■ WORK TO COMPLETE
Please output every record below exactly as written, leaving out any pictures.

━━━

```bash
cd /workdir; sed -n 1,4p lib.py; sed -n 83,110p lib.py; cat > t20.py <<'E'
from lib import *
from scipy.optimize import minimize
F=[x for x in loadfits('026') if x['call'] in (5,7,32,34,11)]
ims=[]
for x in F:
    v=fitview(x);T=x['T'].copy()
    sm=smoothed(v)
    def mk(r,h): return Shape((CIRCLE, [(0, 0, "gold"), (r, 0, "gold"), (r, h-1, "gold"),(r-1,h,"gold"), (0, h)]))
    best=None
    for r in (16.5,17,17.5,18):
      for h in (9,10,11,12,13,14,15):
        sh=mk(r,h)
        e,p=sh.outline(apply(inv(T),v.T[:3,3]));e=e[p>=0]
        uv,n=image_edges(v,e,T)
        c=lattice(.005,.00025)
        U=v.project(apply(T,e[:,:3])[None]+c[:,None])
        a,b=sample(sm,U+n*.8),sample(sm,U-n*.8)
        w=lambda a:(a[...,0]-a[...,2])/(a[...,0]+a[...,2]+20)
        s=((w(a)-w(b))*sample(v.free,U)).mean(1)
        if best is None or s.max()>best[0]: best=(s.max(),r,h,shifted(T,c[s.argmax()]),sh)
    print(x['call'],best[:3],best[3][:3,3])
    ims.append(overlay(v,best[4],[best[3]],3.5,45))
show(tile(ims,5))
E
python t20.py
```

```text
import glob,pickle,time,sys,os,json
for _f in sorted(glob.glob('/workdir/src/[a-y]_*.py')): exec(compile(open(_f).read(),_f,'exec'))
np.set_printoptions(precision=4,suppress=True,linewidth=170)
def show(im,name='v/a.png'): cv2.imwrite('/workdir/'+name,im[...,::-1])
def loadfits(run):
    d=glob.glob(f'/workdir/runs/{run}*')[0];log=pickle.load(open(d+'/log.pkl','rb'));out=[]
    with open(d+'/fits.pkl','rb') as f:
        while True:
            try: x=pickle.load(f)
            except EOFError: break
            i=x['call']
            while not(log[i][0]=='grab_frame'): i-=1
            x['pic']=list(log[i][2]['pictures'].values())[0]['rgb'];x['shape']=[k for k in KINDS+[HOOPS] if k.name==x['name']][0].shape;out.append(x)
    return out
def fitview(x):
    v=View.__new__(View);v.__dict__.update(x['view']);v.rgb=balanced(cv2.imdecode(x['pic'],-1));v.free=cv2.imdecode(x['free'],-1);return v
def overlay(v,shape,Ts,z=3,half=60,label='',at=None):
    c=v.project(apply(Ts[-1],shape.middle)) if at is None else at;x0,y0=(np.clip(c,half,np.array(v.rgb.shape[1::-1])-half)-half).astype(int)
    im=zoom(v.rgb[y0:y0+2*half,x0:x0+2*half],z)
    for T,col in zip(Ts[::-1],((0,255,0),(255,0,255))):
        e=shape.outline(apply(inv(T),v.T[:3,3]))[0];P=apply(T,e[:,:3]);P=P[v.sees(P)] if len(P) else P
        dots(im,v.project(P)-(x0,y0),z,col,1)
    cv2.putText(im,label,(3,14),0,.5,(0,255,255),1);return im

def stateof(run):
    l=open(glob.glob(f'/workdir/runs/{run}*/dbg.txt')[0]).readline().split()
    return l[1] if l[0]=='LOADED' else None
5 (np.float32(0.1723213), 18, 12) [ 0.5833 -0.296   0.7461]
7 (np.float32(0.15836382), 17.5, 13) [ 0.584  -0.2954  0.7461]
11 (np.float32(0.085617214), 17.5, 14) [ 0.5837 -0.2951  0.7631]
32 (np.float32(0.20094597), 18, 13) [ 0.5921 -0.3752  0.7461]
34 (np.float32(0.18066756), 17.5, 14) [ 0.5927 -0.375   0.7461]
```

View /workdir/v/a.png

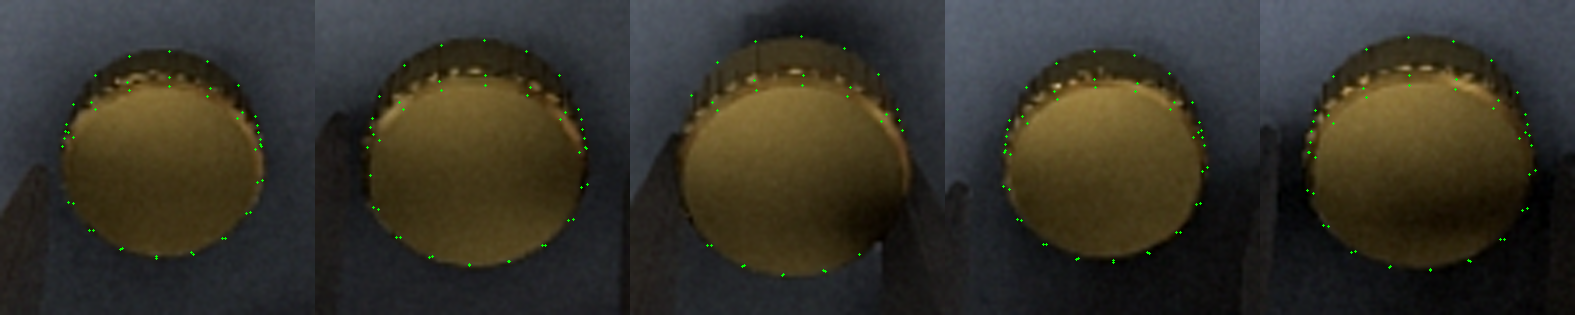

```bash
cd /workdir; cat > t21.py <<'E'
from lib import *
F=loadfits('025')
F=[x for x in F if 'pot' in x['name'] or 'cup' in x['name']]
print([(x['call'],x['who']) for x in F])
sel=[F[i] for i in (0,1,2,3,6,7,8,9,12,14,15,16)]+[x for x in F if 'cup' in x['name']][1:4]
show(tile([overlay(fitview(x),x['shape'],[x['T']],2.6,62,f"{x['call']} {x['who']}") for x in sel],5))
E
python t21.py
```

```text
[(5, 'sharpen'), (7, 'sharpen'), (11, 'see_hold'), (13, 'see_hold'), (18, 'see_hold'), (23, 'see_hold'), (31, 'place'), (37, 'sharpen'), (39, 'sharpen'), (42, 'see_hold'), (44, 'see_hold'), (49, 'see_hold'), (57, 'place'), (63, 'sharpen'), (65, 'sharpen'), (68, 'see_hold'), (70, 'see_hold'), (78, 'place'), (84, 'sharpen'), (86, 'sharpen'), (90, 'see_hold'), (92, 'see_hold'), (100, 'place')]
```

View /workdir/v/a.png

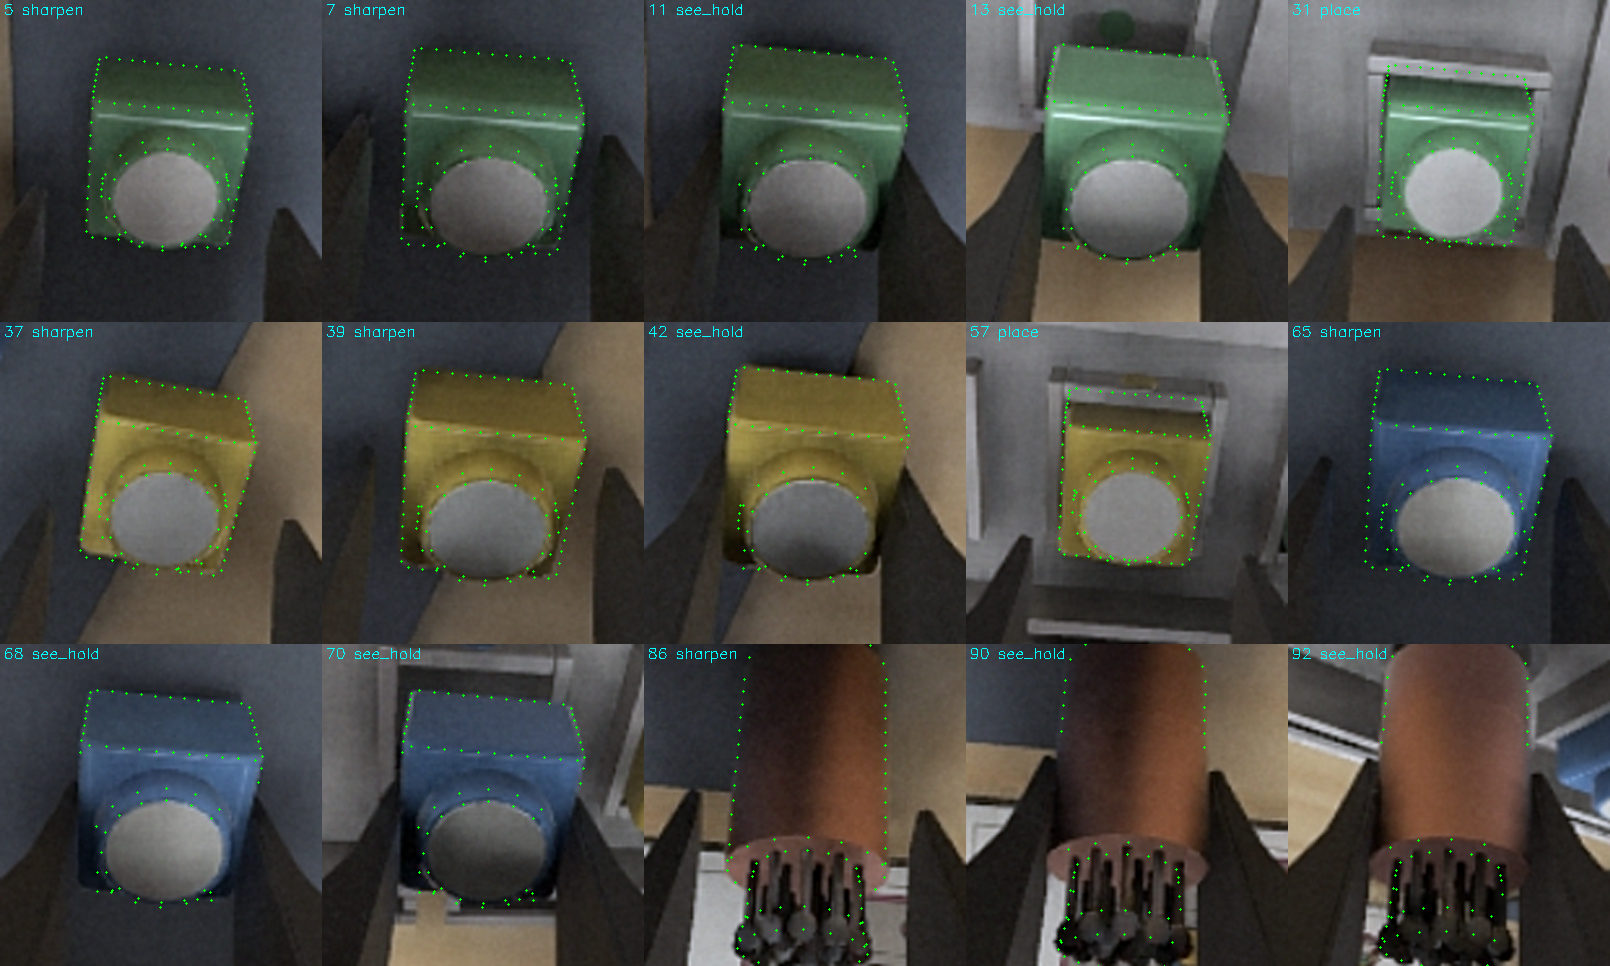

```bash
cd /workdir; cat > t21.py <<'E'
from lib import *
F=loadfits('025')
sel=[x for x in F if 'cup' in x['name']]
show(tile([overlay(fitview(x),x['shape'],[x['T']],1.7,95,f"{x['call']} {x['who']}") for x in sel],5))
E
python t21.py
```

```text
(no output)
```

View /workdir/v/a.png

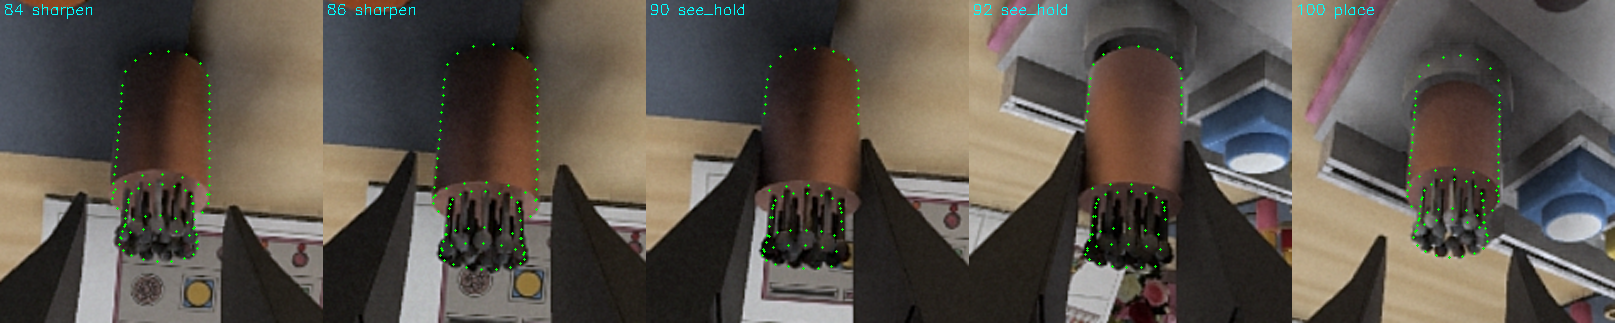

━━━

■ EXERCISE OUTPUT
```bash
cd /workdir; sed -n 1,4p lib.py; sed -n 83,110p lib.py; cat > t20.py <<'E'
from lib import *
from scipy.optimize import minimize
F=[x for x in loadfits('026') if x['call'] in (5,7,32,34,11)]
ims=[]
for x in F:
    v=fitview(x);T=x['T'].copy()
    sm=smoothed(v)
    def mk(r,h): return Shape((CIRCLE, [(0, 0, "gold"), (r, 0, "gold"), (r, h-1, "gold"),(r-1,h,"gold"), (0, h)]))
    best=None
    for r in (16.5,17,17.5,18):
      for h in (9,10,11,12,13,14,15):
        sh=mk(r,h)
        e,p=sh.outline(apply(inv(T),v.T[:3,3]));e=e[p>=0]
        uv,n=image_edges(v,e,T)
        c=lattice(.005,.00025)
        U=v.project(apply(T,e[:,:3])[None]+c[:,None])
        a,b=sample(sm,U+n*.8),sample(sm,U-n*.8)
        w=lambda a:(a[...,0]-a[...,2])/(a[...,0]+a[...,2]+20)
        s=((w(a)-w(b))*sample(v.free,U)).mean(1)
        if best is None or s.max()>best[0]: best=(s.max(),r,h,shifted(T,c[s.argmax()]),sh)
    print(x['call'],best[:3],best[3][:3,3])
    ims.append(overlay(v,best[4],[best[3]],3.5,45))
show(tile(ims,5))
E
python t20.py
```

```text
import glob,pickle,time,sys,os,json
for _f in sorted(glob.glob('/workdir/src/[a-y]_*.py')): exec(compile(open(_f).read(),_f,'exec'))
np.set_printoptions(precision=4,suppress=True,linewidth=170)
def show(im,name='v/a.png'): cv2.imwrite('/workdir/'+name,im[...,::-1])
def loadfits(run):
    d=glob.glob(f'/workdir/runs/{run}*')[0];log=pickle.load(open(d+'/log.pkl','rb'));out=[]
    with open(d+'/fits.pkl','rb') as f:
        while True:
            try: x=pickle.load(f)
            except EOFError: break
            i=x['call']
            while not(log[i][0]=='grab_frame'): i-=1
            x['pic']=list(log[i][2]['pictures'].values())[0]['rgb'];x['shape']=[k for k in KINDS+[HOOPS] if k.name==x['name']][0].shape;out.append(x)
    return out
def fitview(x):
    v=View.__new__(View);v.__dict__.update(x['view']);v.rgb=balanced(cv2.imdecode(x['pic'],-1));v.free=cv2.imdecode(x['free'],-1);return v
def overlay(v,shape,Ts,z=3,half=60,label='',at=None):
    c=v.project(apply(Ts[-1],shape.middle)) if at is None else at;x0,y0=(np.clip(c,half,np.array(v.rgb.shape[1::-1])-half)-half).astype(int)
    im=zoom(v.rgb[y0:y0+2*half,x0:x0+2*half],z)
    for T,col in zip(Ts[::-1],((0,255,0),(255,0,255))):
        e=shape.outline(apply(inv(T),v.T[:3,3]))[0];P=apply(T,e[:,:3]);P=P[v.sees(P)] if len(P) else P
        dots(im,v.project(P)-(x0,y0),z,col,1)
    cv2.putText(im,label,(3,14),0,.5,(0,255,255),1);return im

def stateof(run):
    l=open(glob.glob(f'/workdir/runs/{run}*/dbg.txt')[0]).readline().split()
    return l[1] if l[0]=='LOADED' else None
5 (np.float32(0.1723213), 18, 12) [ 0.5833 -0.296   0.7461]
7 (np.float32(0.15836382), 17.5, 13) [ 0.584  -0.2954  0.7461]
11 (np.float32(0.085617214), 17.5, 14) [ 0.5837 -0.2951  0.7631]
32 (np.float32(0.20094597), 18, 13) [ 0.5921 -0.3752  0.7461]
34 (np.float32(0.18066756), 17.5, 14) [ 0.5927 -0.375   0.7461]
```

View /workdir/v/a.png


```bash
cd /workdir; cat > t21.py <<'E'
from lib import *
F=loadfits('025')
F=[x for x in F if 'pot' in x['name'] or 'cup' in x['name']]
print([(x['call'],x['who']) for x in F])
sel=[F[i] for i in (0,1,2,3,6,7,8,9,12,14,15,16)]+[x for x in F if 'cup' in x['name']][1:4]
show(tile([overlay(fitview(x),x['shape'],[x['T']],2.6,62,f"{x['call']} {x['who']}") for x in sel],5))
E
python t21.py
```

```text
[(5, 'sharpen'), (7, 'sharpen'), (11, 'see_hold'), (13, 'see_hold'), (18, 'see_hold'), (23, 'see_hold'), (31, 'place'), (37, 'sharpen'), (39, 'sharpen'), (42, 'see_hold'), (44, 'see_hold'), (49, 'see_hold'), (57, 'place'), (63, 'sharpen'), (65, 'sharpen'), (68, 'see_hold'), (70, 'see_hold'), (78, 'place'), (84, 'sharpen'), (86, 'sharpen'), (90, 'see_hold'), (92, 'see_hold'), (100, 'place')]
```

View /workdir/v/a.png


```bash
cd /workdir; cat > t21.py <<'E'
from lib import *
F=loadfits('025')
sel=[x for x in F if 'cup' in x['name']]
show(tile([overlay(fitview(x),x['shape'],[x['T']],1.7,95,f"{x['call']} {x['who']}") for x in sel],5))
E
python t21.py
```

```text
(no output)
```

View /workdir/v/a.png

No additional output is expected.